The journey was both the most thrilling and terrifying yet. At this stage I felt like I had the bus journey's down - you know they are going to drive too fast for comfort and insist on passing at crazy speeds on blind corners, thats been the norm pretty much everywhere. Sumatra is not croweded with toursits like everywhere else, and ther are know tourists buses to get between points. For people traveling alone the local vans are it unless you are traveling with enough people to hire a car. Well, by local bus station in Medan they meant a tiny store front with a van parked in front on which every panel was a differnt color and I could see men hauling a pig, a few cages of birds and a motorbike onto the roof secured with ropes. I was also the only tourist in site and definitely the only girl getting on the van.

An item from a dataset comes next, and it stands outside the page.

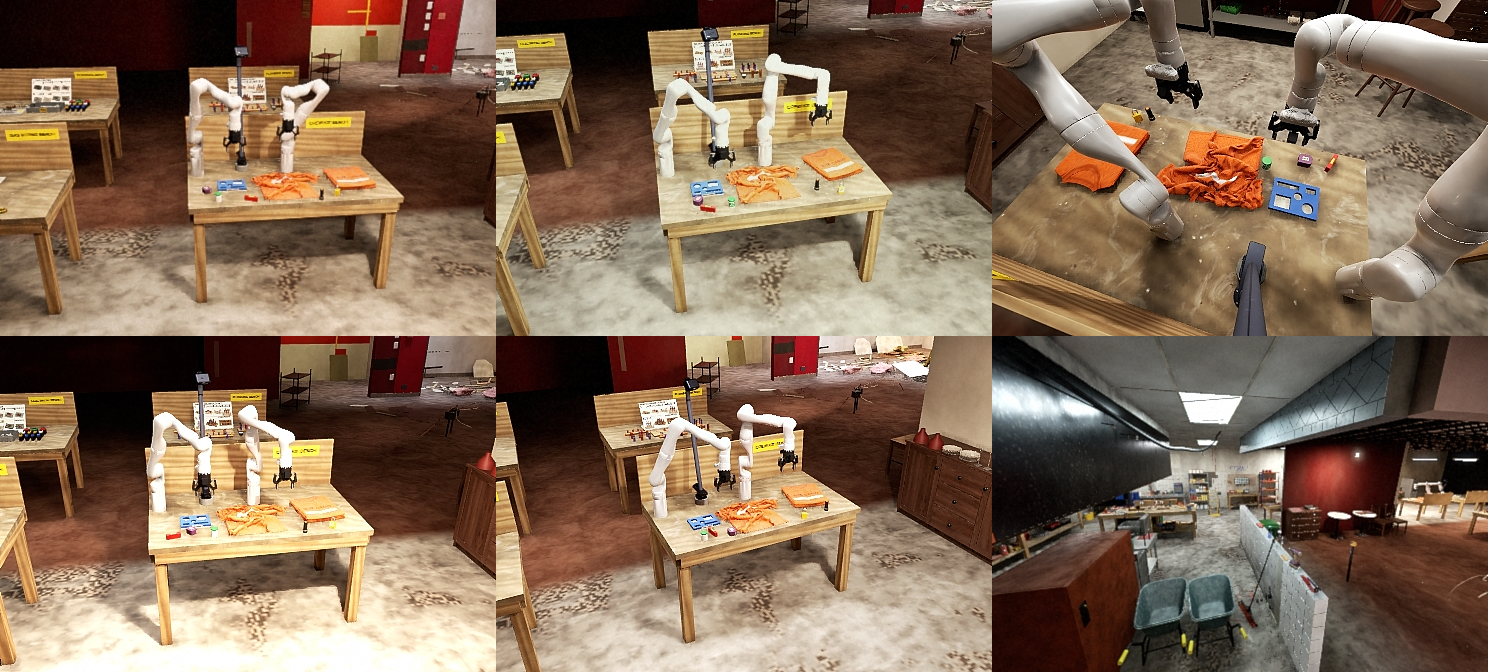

Going into this I knew that Northern Sumatra was less of a backpacker trail, but I have met enough people along the way that had done it and raved about how worthwhile it was that I didn't want to miss it even if it meant traveling more stretches alone than I have elesewhere in southeast asia where you always meet loads of other travellers heading the same way.
My feelings on the bus ride were moments of sharp fear that we were definitly going to collide with the masive truck with god knows what heaped on it heading straight at us as our driver attempts a harrowing pass, before somehow swooping into the smallest space betwee two cars on our side of the road at as close to the last minute as possilble. Then riding literally on the bumper of the car in front before doing it again! It was definitely hair-raising - but I was also laughing to myself thinking "well, you wanted adventure, you got it!" And as soon as we got out of Medan the spectacular natural beauty of the country was pretty breathtaking. And now that I am way up high looking over theland below from Berstagi - I think about 2,000 meters above sea level I am SO happy I made the decision to come here. The town has some old Dutch architecture and it is bookended by two big Volcanoes on each side - One of which, Sibayek, that you can climb to the top of in a day (that was my plan for today, but then I picked up Malcom Gladwell's latest book, What the Dog Saw, and like his othhr three books I haven't moved from one spot all day reading it)
The atmosphere up here is very headclearing and the air is nice and cool. Such a welome change.
From here I will brave the local vans once again and head to the giant lake called Danua Toba in the middle of Sumatra that sounds pretty spectacular.